La selección española no ha usado nunca el morado como color oficial. A pesar de viralizaciones y confusiones políticas, los colores históricos son el rojo y el amarillo, derivados de la bandera nacional. Este hecho cobra relevancia en pleno Mundial 2026, donde España y Francia se enfrentan en semifinales —y donde resurgen debates sobre identidad, memoria y uso simbólico del fútbol.
¿Es el morado un color histórico de la selección española?
No. El morado nunca formó parte de la paleta oficial de la Selección Española. Su asociación surge de errores visuales, reinterpretaciones políticas y efectos de iluminación en fotografías antiguas. La camiseta de 1994 que circuló en redes no era morada: era azul petróleo, usado por la Sub 21 en un clasificatorio para la Eurocopa 1996.
El origen de la confusión
En 2017, Pablo Iglesias compartió una imagen de 1994 con jugadores vestidos de tonos que, por el filtro y la calidad de la foto, parecían morados. Añadió un comentario sugiriendo una continuidad simbólica con la bandera republicana. Pero la Real Federación Española de Fútbol (RFEF) nunca adoptó el morado. Su reglamento técnico siempre ha exigido colores alineados con los del escudo nacional.

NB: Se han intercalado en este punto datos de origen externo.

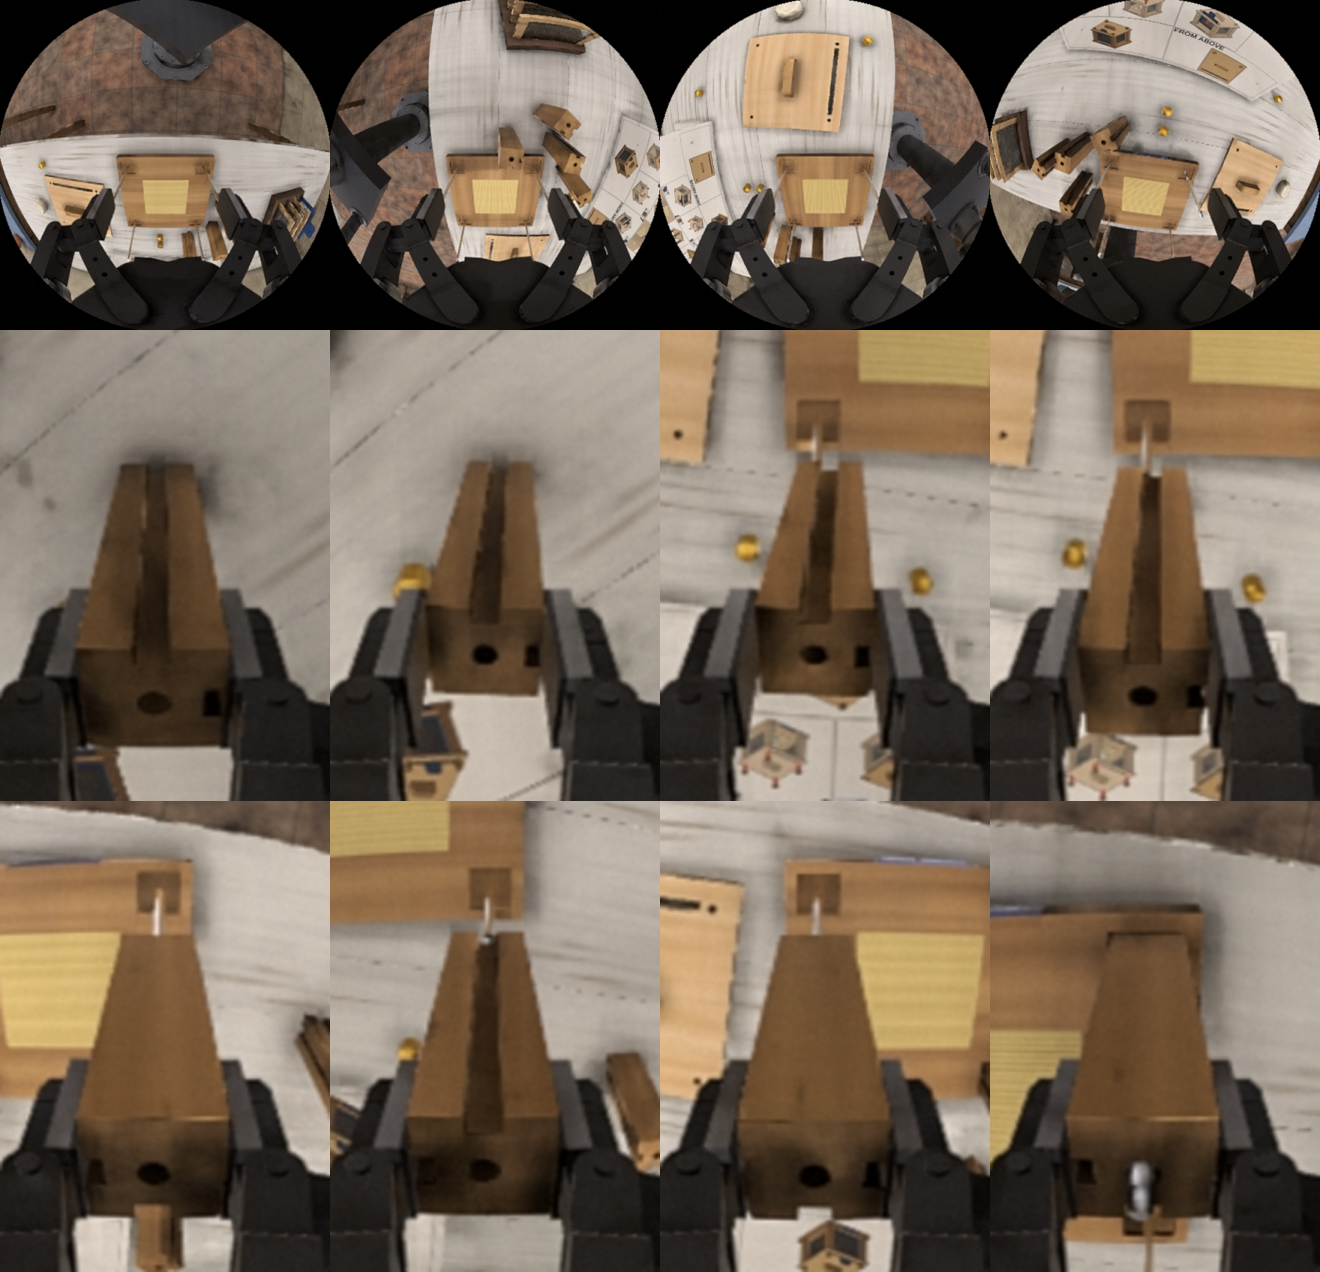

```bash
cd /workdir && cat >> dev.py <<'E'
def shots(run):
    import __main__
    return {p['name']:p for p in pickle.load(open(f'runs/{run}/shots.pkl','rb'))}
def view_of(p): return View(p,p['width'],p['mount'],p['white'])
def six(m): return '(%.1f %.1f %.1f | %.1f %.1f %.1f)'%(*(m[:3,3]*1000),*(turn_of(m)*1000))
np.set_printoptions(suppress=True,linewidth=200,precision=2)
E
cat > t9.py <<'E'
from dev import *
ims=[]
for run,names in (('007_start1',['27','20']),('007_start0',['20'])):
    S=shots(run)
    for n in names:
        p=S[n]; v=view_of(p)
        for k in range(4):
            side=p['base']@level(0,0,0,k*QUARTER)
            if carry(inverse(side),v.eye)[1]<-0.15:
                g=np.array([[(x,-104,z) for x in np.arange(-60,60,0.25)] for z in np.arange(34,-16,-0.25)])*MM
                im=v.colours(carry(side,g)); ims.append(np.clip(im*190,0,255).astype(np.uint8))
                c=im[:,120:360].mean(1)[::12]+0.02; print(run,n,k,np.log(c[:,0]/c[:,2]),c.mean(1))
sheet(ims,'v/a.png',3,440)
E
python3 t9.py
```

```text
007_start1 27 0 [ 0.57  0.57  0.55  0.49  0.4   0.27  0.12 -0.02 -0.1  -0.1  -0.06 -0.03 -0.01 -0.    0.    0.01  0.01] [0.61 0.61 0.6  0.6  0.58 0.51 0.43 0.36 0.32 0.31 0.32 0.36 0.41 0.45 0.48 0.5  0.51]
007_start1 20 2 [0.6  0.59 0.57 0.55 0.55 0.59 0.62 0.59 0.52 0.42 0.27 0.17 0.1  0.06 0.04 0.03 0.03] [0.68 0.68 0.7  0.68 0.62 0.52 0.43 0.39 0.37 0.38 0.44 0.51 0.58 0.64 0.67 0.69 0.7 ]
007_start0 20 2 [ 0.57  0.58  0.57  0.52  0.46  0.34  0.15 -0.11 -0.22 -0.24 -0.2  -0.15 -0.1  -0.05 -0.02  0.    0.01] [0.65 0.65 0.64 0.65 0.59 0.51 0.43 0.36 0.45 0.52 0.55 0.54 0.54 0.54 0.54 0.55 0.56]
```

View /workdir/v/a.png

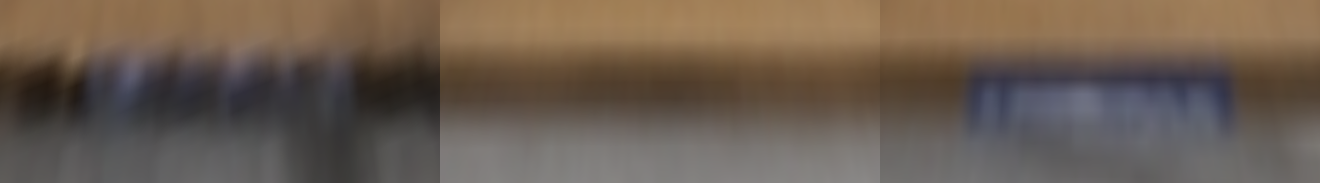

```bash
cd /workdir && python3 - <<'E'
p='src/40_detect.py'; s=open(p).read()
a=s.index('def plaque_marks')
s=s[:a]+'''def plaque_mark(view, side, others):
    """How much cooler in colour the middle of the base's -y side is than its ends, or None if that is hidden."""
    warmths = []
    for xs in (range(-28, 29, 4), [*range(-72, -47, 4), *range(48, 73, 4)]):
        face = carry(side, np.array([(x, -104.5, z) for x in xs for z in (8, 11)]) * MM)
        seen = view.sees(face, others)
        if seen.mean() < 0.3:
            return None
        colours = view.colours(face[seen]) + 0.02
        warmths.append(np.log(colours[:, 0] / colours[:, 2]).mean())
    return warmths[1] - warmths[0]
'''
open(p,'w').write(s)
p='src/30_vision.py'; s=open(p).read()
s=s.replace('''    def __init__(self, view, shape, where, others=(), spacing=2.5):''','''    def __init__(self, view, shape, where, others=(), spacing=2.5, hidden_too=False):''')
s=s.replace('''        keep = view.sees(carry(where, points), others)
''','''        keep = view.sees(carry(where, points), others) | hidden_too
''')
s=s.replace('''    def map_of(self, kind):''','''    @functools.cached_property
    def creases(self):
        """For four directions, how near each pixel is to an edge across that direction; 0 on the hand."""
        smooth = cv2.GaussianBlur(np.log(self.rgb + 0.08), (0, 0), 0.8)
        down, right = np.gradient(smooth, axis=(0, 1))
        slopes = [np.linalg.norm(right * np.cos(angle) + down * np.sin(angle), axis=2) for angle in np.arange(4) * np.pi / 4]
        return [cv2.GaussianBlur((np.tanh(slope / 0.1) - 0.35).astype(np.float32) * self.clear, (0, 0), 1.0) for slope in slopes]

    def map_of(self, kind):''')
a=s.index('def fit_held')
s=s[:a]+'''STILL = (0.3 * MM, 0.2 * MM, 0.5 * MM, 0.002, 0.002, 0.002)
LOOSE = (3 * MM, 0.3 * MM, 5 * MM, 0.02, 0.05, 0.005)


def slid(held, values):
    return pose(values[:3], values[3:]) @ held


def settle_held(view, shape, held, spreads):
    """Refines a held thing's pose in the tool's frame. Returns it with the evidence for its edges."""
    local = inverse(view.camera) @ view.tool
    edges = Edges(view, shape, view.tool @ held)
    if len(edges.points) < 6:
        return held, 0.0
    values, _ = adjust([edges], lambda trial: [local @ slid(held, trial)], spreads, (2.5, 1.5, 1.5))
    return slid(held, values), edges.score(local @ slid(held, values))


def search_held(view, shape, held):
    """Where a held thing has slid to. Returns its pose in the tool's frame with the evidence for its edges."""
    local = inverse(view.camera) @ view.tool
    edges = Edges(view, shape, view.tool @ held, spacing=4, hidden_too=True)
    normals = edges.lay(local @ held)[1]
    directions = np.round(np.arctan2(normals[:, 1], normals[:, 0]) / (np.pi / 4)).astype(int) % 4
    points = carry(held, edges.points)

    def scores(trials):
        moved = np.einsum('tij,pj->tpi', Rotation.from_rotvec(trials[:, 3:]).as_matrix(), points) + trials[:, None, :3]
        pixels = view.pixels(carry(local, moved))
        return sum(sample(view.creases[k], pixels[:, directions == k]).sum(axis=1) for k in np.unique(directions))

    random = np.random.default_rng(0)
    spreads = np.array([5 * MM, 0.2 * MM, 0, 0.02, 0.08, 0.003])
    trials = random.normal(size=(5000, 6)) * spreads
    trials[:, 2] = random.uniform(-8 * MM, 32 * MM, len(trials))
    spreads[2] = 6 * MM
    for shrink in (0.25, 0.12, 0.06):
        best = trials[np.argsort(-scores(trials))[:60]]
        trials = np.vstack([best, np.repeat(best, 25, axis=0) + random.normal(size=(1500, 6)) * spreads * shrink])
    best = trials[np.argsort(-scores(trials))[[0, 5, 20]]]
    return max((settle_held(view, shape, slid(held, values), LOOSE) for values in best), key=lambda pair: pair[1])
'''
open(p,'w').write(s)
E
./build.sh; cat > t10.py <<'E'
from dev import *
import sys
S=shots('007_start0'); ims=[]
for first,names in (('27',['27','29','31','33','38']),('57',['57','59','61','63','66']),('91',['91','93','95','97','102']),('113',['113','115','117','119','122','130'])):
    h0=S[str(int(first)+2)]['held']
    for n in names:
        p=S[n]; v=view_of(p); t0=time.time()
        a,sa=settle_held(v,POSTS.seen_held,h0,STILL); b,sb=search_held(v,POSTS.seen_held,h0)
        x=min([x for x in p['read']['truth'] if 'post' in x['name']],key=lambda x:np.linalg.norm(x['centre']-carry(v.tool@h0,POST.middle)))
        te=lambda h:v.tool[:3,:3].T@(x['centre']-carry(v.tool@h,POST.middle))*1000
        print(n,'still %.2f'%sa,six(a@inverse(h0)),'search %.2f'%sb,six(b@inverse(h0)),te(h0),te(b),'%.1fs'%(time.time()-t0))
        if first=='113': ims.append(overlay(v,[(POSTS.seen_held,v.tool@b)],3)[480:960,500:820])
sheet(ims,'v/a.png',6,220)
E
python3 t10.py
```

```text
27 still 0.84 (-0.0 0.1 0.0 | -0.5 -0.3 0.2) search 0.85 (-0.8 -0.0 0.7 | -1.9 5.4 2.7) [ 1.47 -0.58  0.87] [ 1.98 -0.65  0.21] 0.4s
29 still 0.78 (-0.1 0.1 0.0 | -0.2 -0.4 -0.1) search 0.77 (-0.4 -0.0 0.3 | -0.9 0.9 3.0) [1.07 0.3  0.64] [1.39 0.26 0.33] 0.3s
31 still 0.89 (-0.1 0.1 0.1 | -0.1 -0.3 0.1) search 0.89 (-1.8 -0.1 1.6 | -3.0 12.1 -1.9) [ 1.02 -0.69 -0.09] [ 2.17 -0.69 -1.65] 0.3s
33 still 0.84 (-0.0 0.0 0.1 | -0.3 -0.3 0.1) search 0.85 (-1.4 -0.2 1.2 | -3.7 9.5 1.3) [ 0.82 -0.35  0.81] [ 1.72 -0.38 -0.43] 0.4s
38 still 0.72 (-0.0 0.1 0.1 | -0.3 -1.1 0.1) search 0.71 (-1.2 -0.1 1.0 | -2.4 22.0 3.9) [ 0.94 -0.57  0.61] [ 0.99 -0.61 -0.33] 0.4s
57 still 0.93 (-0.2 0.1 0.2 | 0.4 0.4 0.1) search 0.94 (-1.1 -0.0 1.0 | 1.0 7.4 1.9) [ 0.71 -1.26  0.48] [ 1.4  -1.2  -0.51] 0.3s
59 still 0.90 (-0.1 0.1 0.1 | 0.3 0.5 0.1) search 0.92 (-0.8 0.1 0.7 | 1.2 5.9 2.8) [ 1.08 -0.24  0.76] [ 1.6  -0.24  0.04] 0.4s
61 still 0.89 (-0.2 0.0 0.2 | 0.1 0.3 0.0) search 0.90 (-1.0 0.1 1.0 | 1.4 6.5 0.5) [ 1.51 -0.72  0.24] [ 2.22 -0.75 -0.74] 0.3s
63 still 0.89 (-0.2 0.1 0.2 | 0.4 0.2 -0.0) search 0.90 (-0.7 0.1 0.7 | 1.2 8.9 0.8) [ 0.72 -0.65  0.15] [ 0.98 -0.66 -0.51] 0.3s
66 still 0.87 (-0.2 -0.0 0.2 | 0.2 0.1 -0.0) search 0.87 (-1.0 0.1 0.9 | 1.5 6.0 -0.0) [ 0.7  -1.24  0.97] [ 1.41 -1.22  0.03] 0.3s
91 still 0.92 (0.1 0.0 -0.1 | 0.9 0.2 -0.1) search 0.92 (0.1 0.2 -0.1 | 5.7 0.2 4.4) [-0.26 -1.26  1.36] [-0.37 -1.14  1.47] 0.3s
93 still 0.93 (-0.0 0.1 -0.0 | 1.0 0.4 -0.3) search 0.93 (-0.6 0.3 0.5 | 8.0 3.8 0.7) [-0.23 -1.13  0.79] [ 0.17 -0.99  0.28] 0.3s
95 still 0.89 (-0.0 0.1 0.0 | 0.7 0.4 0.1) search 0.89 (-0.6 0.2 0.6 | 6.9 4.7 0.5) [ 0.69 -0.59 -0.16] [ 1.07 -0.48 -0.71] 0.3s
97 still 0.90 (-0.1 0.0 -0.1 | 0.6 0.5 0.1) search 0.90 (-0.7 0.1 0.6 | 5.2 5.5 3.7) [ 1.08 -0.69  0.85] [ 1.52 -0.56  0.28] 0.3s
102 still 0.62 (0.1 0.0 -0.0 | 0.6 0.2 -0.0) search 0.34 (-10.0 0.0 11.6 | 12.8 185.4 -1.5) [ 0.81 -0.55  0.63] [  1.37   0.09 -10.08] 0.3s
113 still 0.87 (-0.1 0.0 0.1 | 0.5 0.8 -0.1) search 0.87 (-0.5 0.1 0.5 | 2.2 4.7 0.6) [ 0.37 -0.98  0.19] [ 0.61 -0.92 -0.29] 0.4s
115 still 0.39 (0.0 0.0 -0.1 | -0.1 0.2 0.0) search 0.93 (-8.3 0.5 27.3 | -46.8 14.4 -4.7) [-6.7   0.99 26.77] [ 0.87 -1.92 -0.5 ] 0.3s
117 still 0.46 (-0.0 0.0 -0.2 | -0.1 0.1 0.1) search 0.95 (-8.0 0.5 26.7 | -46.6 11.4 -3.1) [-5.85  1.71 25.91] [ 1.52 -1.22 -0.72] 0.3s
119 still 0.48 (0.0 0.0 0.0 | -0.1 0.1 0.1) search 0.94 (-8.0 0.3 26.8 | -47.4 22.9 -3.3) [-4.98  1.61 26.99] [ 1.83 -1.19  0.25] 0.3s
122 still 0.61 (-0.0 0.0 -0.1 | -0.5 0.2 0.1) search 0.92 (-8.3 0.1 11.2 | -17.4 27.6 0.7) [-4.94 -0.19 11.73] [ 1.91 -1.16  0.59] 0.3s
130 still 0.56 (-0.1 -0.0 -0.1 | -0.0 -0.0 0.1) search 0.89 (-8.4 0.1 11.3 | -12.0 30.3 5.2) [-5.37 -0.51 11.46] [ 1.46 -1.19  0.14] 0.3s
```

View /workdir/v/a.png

¿Cuándo cambió la selección sus colores por razones políticas?
Tras la Guerra Civil, el régimen franquista modificó el escudo y los símbolos oficiales. La selección pasó de usar el escudo republicano a uno con el águila de San Juan y los cuatro cuarteles. Pero los colores de la camiseta no cambiaron: el rojo y el blanco siguieron siendo los principales. El cambio fue institucional, no cromático.
El blanco como color de visitante
En el Mundial 2026, España jugará de blanco contra Francia porque esta última fue designada local. Esa decisión no responde a una tradición histórica, sino a criterios logísticos de la FIFA. El blanco ha sido usado como segunda equipación desde los años 50, pero nunca como símbolo de ruptura ideológica.
¿Qué dice la normativa actual sobre los colores de la selección?
La RFEF sigue el Reglamento de Equipaciones de la FIFA, que exige que los colores reflejen la identidad nacional y eviten confusiones con rivales. El rojo y el amarillo están protegidos como patrimonio visual oficial. Cualquier propuesta de cambio debe pasar por el Consejo Superior de Deportes y la Comisión de Ética de la RFEF.
El impacto económico de las camisetas
Las ventas de equipaciones generan más del 18 % de los ingresos no competitivos de la RFEF. En 2025, la camiseta principal recaudó 42 millones de euros. Una reinvención cromática —como adoptar el morado— implicaría costos legales, de licencias y de rechazo por parte de patrocinadores como Adidas y Movistar.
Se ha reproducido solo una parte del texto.